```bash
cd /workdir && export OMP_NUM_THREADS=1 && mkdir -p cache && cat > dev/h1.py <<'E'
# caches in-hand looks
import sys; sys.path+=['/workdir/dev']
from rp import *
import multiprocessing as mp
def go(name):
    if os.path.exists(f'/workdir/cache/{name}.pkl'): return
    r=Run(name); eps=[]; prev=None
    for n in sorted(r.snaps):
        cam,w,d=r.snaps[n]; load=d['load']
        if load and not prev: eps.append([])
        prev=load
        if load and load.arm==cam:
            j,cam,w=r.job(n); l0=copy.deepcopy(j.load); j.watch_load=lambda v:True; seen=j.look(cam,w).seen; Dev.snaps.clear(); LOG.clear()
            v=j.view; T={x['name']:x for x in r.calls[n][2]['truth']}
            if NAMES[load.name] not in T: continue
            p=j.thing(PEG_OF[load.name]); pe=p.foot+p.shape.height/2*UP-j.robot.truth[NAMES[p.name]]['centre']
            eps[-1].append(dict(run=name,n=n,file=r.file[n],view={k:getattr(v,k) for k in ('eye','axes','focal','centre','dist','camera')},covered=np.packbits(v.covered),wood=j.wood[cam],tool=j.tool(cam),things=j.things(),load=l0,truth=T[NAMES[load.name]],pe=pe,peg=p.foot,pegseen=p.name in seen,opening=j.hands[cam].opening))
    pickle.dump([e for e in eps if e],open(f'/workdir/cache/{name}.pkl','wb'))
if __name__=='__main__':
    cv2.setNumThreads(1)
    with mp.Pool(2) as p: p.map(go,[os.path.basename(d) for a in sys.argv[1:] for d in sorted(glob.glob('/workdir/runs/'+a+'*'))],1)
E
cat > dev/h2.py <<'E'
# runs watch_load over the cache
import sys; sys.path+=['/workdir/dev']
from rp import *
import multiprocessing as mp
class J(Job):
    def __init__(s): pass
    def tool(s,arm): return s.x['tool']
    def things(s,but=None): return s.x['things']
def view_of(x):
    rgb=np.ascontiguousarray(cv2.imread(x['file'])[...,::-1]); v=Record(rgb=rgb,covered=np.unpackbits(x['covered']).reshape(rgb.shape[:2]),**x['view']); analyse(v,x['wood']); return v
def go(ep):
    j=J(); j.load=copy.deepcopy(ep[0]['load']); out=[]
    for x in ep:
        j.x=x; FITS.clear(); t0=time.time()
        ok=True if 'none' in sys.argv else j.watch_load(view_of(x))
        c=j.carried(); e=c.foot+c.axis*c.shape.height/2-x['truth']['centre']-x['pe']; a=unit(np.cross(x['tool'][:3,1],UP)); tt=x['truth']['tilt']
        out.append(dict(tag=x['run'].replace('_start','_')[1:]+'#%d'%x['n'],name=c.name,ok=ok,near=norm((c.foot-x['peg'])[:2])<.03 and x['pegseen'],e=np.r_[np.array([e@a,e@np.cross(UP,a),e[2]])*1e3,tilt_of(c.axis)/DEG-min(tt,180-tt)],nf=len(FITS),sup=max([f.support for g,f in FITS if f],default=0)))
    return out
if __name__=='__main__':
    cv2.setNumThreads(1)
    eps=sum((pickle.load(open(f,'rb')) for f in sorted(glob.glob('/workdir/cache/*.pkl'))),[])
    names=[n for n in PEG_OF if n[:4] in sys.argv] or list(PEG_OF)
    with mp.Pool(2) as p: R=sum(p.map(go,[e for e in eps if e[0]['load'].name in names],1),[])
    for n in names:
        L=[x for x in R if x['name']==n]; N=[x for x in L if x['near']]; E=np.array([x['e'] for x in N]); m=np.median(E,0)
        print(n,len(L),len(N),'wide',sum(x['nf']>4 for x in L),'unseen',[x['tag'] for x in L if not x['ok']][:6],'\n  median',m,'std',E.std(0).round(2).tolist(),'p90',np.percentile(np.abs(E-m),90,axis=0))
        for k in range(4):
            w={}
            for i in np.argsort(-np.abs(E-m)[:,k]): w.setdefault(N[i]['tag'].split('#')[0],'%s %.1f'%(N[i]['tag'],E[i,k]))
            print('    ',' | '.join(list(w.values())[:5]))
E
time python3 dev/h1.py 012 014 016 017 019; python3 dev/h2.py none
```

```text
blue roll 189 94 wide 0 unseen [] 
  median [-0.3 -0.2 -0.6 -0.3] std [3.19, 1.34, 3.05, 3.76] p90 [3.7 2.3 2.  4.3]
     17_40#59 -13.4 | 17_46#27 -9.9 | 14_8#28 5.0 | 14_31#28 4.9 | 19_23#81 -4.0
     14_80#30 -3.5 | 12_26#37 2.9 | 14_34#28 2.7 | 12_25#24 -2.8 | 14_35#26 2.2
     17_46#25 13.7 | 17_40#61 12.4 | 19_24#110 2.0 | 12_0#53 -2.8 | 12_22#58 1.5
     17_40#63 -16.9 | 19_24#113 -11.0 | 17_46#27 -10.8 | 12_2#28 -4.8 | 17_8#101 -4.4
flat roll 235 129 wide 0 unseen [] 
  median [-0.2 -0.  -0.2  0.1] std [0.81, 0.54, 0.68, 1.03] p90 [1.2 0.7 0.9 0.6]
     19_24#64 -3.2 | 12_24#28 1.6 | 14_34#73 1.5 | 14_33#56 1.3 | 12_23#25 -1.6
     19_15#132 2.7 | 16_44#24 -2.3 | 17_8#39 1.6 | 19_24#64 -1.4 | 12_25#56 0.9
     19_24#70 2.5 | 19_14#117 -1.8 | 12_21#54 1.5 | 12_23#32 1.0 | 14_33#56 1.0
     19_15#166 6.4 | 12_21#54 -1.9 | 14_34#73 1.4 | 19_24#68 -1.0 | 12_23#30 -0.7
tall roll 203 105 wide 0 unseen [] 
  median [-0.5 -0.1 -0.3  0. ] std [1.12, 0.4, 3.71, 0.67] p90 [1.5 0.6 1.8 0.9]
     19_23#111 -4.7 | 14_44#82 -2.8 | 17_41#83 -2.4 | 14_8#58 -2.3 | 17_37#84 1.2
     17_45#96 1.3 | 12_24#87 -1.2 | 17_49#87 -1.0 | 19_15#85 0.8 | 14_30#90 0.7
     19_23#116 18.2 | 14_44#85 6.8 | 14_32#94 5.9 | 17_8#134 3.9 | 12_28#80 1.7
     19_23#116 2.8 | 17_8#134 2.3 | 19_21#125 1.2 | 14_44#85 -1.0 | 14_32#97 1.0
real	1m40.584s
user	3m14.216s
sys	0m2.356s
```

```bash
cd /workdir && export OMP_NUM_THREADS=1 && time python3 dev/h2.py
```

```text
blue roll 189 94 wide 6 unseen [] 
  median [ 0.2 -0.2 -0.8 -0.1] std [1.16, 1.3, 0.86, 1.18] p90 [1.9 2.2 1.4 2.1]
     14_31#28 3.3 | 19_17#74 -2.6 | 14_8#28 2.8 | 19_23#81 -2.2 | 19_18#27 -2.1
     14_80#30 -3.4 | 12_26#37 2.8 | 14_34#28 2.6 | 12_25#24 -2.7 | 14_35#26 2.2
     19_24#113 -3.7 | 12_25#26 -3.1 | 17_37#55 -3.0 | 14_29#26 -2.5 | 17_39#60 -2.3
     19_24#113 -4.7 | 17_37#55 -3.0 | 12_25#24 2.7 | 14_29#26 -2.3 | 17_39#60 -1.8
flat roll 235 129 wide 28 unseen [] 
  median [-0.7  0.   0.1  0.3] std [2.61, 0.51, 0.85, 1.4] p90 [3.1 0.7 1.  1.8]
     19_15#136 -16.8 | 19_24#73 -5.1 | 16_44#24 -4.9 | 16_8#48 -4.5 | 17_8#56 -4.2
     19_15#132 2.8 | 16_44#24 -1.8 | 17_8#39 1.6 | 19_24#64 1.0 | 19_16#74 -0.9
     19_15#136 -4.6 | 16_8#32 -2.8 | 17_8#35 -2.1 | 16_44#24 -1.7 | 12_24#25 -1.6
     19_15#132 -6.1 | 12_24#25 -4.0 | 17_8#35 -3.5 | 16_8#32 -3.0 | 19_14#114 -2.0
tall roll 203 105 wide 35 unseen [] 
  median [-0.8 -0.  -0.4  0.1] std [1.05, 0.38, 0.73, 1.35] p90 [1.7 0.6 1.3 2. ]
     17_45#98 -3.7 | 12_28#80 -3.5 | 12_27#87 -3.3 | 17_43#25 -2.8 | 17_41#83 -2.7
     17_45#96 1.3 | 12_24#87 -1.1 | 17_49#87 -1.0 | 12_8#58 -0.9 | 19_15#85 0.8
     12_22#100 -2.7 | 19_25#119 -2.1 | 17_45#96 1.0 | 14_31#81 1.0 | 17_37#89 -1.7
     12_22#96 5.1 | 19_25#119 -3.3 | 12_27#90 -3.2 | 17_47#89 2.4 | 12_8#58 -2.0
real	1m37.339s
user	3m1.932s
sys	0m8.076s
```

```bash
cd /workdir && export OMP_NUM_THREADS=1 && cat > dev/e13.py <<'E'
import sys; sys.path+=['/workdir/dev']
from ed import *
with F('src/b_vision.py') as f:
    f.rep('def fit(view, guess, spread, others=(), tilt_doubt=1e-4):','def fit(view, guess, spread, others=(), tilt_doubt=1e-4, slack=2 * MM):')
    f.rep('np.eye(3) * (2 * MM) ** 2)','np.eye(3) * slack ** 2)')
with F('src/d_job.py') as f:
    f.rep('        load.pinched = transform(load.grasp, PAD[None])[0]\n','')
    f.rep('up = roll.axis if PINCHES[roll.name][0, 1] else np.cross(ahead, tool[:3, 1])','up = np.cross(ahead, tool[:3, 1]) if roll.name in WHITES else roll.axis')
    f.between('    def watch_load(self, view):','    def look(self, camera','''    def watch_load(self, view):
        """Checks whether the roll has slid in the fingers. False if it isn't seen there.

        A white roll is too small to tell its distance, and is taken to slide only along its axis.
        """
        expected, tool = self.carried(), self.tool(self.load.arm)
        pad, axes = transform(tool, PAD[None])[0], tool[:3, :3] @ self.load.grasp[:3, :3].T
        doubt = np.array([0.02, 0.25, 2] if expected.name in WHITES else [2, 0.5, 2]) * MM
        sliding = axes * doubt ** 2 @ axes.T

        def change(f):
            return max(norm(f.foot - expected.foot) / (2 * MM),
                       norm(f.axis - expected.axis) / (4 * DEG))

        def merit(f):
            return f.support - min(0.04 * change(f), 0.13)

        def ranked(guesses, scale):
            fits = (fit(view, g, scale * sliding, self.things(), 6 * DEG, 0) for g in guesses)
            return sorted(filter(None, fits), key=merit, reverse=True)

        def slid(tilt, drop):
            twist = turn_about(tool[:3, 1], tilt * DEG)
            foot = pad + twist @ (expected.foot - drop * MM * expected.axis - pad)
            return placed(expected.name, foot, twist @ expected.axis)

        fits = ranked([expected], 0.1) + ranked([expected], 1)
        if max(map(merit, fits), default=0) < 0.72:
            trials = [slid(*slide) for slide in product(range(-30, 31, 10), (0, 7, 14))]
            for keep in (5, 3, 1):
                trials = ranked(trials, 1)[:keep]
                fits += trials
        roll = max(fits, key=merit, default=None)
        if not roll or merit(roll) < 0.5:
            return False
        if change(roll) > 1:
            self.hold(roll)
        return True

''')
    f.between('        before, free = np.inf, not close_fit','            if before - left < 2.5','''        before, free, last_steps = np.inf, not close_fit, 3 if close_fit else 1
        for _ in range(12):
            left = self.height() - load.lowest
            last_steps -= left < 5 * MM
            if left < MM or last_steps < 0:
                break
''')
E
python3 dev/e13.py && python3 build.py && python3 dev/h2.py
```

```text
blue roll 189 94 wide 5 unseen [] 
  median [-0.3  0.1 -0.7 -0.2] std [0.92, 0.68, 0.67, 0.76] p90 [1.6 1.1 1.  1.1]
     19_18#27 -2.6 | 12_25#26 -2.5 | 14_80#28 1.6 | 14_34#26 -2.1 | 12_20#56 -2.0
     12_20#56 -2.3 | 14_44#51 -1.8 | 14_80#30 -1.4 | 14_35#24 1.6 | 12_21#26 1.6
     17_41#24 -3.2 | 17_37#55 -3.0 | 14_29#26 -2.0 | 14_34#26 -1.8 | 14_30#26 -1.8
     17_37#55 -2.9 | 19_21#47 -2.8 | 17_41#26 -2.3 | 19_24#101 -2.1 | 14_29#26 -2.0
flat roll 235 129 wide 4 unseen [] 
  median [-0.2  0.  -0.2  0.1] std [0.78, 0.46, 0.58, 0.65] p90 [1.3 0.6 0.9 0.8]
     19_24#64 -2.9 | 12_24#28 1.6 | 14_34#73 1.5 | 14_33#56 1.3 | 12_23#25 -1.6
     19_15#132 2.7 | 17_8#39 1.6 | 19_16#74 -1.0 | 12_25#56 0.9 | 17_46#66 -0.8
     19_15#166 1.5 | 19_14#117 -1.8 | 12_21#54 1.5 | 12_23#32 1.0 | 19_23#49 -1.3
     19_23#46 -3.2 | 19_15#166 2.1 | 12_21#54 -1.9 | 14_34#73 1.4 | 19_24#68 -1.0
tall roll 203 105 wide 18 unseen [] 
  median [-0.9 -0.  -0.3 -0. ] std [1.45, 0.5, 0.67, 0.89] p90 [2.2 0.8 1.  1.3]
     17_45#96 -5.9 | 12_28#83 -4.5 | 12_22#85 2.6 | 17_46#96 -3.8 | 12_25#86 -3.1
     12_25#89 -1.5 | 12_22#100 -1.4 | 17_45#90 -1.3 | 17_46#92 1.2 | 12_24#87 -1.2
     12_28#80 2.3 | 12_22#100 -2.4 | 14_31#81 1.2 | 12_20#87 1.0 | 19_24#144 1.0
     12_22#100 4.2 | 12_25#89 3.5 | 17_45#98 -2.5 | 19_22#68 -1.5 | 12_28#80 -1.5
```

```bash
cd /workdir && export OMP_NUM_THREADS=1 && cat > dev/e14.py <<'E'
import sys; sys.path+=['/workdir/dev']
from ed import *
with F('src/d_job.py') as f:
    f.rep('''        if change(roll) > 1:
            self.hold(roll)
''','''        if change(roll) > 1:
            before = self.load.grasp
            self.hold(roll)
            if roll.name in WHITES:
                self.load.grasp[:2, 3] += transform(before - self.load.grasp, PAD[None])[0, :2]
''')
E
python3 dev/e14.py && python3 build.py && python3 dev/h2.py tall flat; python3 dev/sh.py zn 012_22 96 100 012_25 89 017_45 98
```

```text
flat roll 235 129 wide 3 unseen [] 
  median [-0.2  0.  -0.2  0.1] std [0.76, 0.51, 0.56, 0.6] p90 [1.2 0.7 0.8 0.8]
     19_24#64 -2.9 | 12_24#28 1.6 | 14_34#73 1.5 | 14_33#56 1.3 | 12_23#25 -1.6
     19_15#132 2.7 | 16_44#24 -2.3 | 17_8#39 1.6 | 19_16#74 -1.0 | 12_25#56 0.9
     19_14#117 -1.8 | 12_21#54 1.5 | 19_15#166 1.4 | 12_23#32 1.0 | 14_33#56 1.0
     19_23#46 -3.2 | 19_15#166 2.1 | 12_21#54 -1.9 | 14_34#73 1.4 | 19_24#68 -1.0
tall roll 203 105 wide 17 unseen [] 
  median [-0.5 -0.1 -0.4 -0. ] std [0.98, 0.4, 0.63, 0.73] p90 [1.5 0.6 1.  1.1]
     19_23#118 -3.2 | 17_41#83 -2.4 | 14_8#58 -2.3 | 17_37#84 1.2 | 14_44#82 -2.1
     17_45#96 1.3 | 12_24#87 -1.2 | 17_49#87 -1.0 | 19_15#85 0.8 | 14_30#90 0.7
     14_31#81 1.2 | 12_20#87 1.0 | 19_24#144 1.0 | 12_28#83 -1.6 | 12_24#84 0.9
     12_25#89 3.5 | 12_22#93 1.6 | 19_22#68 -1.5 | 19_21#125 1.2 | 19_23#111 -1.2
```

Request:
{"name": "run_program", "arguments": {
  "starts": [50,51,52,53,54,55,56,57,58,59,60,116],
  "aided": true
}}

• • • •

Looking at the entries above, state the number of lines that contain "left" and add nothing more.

4